Da 1455845@aruba.it il 24/09/2006 10.52

nel jazz, l'ideale è avere un proprio suono e l'obiettivo più alto è sicuramente riuscire ad organizzare un proprio gruppo che abbia un proprio suono... pertanto è proprio mancanza di cultura elogiare queste imitazioni di miles, coltrane o charlie parker et similia... quando un artista tende a raggiungere un suono che lo rappresenti, che lo riassumi... sente la vastità e la difficoltà dell'obiettivo... mentre che c'è di più tranquillo di rifarsi ad un modello collaudato e famoso? intrinseca assenza di una autentica sensibilità artistica in chi lo fa... e si pensi che raggiunto un "proprio" suono si è solo a metà dell'opera: poi bisogna riuscire ad avere un proprio suono di gruppo anche ripetendo un organico strumentale consolidato... si pensi a bill evans o a john coltrane: che c'è di più comune di un trio piano, contrabbasso e batteria o di un quartetto di sassofono più sezione ritmica... evans e coltrane sono stati capaci di dare a questi due organici un suono d'insieme inconfondibile.

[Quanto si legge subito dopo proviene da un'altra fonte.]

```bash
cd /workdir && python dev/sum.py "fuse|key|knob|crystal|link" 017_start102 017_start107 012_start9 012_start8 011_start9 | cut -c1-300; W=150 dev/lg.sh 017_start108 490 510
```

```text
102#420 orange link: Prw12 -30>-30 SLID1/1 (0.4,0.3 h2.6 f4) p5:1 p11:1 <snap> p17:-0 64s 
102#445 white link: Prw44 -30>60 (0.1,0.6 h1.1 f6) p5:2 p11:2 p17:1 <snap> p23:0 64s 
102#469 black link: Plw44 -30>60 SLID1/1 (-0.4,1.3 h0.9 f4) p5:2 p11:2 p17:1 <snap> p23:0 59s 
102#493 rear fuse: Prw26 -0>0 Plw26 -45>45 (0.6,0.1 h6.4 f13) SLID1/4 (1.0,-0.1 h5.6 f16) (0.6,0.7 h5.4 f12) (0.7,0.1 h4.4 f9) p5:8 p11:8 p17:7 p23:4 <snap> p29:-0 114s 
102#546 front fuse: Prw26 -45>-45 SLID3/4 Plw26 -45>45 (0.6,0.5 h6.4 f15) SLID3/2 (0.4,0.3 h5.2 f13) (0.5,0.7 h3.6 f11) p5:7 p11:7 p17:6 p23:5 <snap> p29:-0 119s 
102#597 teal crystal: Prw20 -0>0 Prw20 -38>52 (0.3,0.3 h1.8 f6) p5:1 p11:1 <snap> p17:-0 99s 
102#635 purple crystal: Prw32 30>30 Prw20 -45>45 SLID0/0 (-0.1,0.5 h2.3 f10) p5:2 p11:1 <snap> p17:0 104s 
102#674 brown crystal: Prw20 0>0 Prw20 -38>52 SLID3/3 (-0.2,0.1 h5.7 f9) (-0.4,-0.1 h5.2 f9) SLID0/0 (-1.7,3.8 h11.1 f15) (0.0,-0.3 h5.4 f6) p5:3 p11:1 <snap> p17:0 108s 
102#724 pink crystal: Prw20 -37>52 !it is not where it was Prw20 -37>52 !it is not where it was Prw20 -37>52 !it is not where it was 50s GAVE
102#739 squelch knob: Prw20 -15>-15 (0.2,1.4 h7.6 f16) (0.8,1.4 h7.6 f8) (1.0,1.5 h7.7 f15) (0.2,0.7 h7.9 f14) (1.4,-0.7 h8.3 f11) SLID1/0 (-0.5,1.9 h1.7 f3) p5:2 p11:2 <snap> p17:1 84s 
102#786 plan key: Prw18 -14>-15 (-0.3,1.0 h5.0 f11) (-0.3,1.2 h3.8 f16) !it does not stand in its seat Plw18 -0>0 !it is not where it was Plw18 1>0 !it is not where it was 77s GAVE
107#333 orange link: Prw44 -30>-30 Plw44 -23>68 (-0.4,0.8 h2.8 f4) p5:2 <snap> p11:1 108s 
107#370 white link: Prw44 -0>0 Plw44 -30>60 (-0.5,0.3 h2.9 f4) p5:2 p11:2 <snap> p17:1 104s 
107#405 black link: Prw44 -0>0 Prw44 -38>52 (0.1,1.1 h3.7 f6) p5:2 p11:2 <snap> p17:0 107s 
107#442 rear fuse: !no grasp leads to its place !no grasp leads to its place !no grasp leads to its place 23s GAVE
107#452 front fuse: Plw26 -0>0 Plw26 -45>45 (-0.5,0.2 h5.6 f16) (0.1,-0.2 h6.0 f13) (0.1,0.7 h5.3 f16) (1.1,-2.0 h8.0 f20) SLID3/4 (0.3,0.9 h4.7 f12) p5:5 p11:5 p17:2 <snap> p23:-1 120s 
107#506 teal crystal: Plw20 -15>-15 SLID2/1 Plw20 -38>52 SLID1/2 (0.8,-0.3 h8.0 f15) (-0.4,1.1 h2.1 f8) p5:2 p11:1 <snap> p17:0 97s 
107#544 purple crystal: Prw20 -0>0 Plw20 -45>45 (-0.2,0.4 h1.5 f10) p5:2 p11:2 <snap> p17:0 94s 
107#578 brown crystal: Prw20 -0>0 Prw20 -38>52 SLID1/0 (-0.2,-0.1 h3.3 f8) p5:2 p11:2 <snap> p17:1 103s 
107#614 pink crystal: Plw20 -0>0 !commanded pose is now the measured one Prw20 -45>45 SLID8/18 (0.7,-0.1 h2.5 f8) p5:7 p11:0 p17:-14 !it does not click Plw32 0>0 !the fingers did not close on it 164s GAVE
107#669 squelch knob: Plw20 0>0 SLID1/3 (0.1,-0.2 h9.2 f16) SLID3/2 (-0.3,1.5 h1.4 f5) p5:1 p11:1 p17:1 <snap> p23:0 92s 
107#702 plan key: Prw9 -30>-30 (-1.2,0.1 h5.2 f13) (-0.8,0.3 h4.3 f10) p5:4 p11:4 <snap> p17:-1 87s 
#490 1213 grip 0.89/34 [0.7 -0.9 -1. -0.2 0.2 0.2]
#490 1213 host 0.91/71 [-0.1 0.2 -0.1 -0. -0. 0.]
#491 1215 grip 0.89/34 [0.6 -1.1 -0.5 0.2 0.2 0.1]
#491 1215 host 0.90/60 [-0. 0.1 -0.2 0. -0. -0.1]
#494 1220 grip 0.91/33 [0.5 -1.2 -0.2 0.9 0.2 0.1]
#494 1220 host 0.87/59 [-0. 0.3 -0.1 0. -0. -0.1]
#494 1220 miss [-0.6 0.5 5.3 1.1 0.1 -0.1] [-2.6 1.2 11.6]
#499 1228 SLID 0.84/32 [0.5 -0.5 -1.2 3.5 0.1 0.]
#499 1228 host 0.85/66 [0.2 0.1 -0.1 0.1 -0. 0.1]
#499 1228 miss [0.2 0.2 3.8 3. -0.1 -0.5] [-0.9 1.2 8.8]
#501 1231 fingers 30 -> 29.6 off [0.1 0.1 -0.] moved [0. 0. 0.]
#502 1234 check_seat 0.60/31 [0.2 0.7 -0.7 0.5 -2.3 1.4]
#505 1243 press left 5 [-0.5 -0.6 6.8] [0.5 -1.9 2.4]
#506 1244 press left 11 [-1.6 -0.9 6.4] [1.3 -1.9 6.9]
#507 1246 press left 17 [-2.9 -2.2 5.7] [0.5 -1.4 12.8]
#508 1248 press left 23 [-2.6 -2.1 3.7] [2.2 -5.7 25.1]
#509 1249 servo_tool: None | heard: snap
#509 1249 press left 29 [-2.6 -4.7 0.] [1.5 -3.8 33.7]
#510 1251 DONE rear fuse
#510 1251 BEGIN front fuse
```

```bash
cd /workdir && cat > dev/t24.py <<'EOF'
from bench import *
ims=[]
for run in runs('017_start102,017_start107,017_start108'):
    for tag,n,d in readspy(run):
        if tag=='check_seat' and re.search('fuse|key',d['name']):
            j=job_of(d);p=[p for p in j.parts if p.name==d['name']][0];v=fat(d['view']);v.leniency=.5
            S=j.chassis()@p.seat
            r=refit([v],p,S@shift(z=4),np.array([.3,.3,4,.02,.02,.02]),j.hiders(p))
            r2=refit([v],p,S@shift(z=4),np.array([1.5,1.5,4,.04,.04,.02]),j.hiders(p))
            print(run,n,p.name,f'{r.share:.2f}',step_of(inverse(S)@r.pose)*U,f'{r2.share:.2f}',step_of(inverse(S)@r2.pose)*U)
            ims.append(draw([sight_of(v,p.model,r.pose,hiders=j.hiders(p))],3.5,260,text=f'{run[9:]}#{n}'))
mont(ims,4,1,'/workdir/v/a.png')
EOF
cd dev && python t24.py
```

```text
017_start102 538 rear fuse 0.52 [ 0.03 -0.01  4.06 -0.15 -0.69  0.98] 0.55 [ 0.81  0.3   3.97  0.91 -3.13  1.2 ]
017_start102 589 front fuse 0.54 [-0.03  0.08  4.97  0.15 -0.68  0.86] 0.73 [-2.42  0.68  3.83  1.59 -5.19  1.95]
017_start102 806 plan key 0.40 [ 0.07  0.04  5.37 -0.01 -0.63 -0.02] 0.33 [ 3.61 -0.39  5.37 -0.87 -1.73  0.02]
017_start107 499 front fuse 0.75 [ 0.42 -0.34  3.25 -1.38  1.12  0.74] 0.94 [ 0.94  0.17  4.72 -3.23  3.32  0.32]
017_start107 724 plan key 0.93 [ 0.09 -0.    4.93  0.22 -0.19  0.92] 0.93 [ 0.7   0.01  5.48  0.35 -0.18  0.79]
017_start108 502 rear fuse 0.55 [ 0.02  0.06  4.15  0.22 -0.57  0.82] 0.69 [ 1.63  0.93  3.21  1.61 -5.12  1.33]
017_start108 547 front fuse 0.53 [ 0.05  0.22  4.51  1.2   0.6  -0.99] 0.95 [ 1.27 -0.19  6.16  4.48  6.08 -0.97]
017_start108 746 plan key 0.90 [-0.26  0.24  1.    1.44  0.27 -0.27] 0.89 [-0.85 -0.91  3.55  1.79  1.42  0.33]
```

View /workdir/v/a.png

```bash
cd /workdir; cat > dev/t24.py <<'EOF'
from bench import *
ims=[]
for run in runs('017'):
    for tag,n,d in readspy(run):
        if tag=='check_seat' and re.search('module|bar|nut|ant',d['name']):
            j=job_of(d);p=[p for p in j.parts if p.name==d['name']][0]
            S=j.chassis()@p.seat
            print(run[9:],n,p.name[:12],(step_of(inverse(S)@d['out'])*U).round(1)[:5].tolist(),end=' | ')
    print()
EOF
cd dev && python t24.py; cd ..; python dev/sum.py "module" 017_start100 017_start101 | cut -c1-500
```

Da 1455845@aruba.it il 21/09/2006 10.52

parlando con puccio sboto, forse il più famoso vibrafonista romano, che ha insegnato il bebop a quasi tutti i pianisti e chitarristi che circolano, semplicemente invitandoli a suonare a casa sua... gli ho chiesto perchè il vibrafono ha così poco successo in europa...soprattutto paragonato ad altre eleborazioni strumentali statunitensi come la batteria, la chitarra elettrica... forse solo l'organo hammond ha meno successo del vibrafono nonostante fats waller l'abbia lanciato con un capolavoro autentico com'è "jitterbug waltz"... puccio pensa che il vibrafono piace a chi ha una autentica cultura jazz... il che significa veramente a pochi...

Da 1455845@aruba.it il 16/09/2006 9.30

un musicista jazz si presenta come uno strumentista che compone ed esegue la sua parte usando l'improvvisazione come metodo di composizione. pertanto, quando valutiamo o vogliamo valutare, un tale musicista dobbiamo valutare il suo lavoro nel contesto di tutta l'opera... se è un collaboratore, è importante che abbia compreso perfettamente le intenzioni del direttore dell'esecuzione ed abbia contribuito ad esaltare ed espandere ogni dettaglio... se è anche il direttore, è importante che abbia scelto bene i suoi partners e che abbia spiegato bene le sue intenzioni, sì che questa composizione simultanea di varie personalità, giunga ad un risultato omogeneo. alla fine nel jazz, si esaltano vari gruppi dove questo connubbio felice si è avverato: e si parla degli hot seven di louis armstrong, del sestetto di benny goodman, dei quintetti di miles davis, del "modern jazz quartet", del trio di bill evans con scott lafaro, del quartetto di ornette coleman con charlie haden e così via... e questo già ci dice della natura collettiva di questa musica e della difficoltà di valutare un musicista che va visto nel contesto: per fare un nome, connie kay è perfetto nei suoi contesti ed è una stupidaggine pensare che un altro batterista avrebbe fatto meglio... avrebbe fatto cambiare il dettaglio musicale... avrebbe cioè fatto diversamente... ma questo non significa meglio...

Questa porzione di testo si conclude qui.